The real question ought to be, “Why is Vitamin D a problem right now?” Because when I was a child and into my twenties, it wasn’t an issue. I’m 55, so I am referring to the 60’s, 70’s and 80’s. Back then, I sported a dark brown tan every summer and in my twenties I kept it up year round using tanning booths in the winter. In my childhood, we didn’t talk about sun screen. Babies wore sun hats, mother’s kept them covered, toddlers ran around with tans. My brother and I have olive toned skin and many remarked to our mother about our beautiful dark tans. People who had very pale skin, were cautious when in the sun, but still out in the sun, they were the only ones I saw using salves to protect themselves from burning aside from life guards with bright white stripes of sun block on their noses. We all suffered a sunburn sometimes. I don’t recommend them, they’re not fun, but for most of us, they weren’t the end of the world either.
Its true, too much sun could damage skin and for a few, cause skin cancer. But, I feel we’ve gone way too far in the other direction, where we get no sun anymore. Especially in the north where sun is limited to begin with. In the summer we slather the highest SPF lotions we can find, lest the sun touch our skin. All my life, I’ve met only 2 people with skin cancer (mild cases). And, before you get all up in arms, be rest assured that I am not disputing that skin cancer is real, and maybe its only a coincidence that I’ve only met two people. I am only suggesting moderation and balance. For most people, some sun is not just good, but needed. Sun light is needed to produce vitamin D. It can be had through supplements too, which is what I do. I take 10,000 IUs of Vitamin D3 per day in the form of drops. Fair skinned Dr. Wahls takes 6,000 IUs in the winter along with short visits in a tanning bed and decreases to 4,000 IUs in the summer, whereas she is an avid Gardner and rides her bike to and from work most days.

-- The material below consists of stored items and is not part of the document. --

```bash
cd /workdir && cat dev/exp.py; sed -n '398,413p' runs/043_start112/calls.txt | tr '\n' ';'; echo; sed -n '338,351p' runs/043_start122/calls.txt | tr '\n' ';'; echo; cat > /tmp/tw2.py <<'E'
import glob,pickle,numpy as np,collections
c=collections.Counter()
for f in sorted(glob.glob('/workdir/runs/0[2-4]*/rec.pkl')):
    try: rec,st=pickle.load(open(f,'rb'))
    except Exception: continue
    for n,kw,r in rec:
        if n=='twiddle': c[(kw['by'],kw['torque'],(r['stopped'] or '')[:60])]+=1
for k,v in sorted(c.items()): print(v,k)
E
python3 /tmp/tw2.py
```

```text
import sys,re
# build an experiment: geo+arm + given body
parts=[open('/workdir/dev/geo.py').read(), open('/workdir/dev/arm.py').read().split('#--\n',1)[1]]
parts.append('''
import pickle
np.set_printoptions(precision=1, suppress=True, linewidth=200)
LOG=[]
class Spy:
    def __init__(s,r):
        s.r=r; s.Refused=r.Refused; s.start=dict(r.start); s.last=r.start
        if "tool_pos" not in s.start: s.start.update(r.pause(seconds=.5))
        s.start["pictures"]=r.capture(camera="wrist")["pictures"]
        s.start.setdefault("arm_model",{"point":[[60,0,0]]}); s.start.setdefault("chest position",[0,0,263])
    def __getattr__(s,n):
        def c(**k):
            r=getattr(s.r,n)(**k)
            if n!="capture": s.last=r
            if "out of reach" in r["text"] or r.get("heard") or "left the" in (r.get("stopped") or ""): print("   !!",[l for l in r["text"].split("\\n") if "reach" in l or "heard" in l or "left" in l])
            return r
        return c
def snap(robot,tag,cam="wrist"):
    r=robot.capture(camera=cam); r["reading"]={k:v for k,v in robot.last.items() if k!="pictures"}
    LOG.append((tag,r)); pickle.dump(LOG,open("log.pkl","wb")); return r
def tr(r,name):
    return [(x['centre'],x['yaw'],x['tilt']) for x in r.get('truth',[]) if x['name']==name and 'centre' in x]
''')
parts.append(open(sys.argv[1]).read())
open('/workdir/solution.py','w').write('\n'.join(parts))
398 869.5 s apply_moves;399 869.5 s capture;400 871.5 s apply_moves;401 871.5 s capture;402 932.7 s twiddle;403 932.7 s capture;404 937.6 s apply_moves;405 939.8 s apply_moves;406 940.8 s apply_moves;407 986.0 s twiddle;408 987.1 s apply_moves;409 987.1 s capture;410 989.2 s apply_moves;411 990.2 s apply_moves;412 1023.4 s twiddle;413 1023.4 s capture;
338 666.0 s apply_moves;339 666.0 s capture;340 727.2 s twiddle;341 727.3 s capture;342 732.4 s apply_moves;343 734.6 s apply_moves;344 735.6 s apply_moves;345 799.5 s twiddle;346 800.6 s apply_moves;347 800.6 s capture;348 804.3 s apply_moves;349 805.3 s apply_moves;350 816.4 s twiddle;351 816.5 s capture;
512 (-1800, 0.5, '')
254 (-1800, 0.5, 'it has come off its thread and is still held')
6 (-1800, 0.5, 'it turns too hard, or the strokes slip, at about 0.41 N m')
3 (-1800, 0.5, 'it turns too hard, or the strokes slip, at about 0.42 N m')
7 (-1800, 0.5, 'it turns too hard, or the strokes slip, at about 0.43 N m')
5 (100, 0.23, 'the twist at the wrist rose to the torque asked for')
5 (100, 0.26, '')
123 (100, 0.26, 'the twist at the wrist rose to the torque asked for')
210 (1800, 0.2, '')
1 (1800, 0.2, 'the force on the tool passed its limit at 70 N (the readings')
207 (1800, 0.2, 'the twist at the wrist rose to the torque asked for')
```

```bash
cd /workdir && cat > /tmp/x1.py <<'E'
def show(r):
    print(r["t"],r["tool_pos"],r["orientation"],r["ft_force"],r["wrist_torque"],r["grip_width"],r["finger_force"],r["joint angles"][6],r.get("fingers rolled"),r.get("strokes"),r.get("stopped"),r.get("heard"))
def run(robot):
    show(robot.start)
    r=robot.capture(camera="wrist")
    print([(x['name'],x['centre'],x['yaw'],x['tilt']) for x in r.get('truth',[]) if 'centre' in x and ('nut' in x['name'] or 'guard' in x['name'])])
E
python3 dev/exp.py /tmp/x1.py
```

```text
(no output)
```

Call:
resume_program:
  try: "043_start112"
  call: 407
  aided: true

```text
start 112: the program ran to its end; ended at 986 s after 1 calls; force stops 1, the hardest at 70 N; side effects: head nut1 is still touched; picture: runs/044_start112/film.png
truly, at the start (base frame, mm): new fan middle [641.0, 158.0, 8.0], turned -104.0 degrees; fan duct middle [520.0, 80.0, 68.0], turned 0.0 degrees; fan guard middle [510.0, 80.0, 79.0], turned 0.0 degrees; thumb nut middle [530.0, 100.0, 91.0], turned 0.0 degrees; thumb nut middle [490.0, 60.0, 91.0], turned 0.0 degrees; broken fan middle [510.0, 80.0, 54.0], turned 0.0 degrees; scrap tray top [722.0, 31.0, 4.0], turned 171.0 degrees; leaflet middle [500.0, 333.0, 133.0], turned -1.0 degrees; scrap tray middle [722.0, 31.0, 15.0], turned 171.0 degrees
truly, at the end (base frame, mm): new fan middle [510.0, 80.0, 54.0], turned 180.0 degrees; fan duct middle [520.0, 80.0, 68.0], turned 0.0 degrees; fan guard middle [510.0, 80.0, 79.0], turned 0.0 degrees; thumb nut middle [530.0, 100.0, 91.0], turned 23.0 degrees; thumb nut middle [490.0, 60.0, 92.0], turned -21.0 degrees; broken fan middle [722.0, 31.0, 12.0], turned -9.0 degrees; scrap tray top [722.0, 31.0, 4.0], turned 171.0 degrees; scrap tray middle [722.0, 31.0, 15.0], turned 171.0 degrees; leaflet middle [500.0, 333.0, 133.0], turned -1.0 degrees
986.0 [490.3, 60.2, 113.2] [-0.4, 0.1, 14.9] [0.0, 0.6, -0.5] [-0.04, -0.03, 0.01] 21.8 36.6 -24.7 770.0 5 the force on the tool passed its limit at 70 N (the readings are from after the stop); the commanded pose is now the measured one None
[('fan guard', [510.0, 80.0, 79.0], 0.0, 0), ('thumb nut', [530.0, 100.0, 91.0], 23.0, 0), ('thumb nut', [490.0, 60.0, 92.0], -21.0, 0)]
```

It is a fact that lack of Vitamin D has been linked to autoimmune diseases and other equally surprising conditions:
“A lack of vitamin D has also been linked to some other conditions such as cancer, asthma, type-II diabetes, high blood pressure, depression, Alzheimer’s and autoimmune diseases like multiple sclerosis, Crohn’s and type-I diabetes.” – https://www.vitamindcouncil.org/about-vitamin-d/what-is-vitamin-d/
Yes, we had these diseases then too, but not to the outrageous degree that they are now prevalent in our society these days. When I was a child, I met one person who had MS. In my twenties, I knew another. Two people in two decades. The last two decades the opposite has been true, autoimmune diseases of all sorts are cropping up everywhere in cooler climate industrialized nations. Interesting though is the fact that I knew two people my entire life who had skin cancer, the kind they can remove. That is not to say that it doesn’t exist, that it shouldn’t be a prudent concern, especially for those with fair skin, who are most susceptible to damage. The darker your skin is the more melanin you produce, which is the skins natural defense against the sun that, paradoxically, is produced when the skin is exposed to sun light.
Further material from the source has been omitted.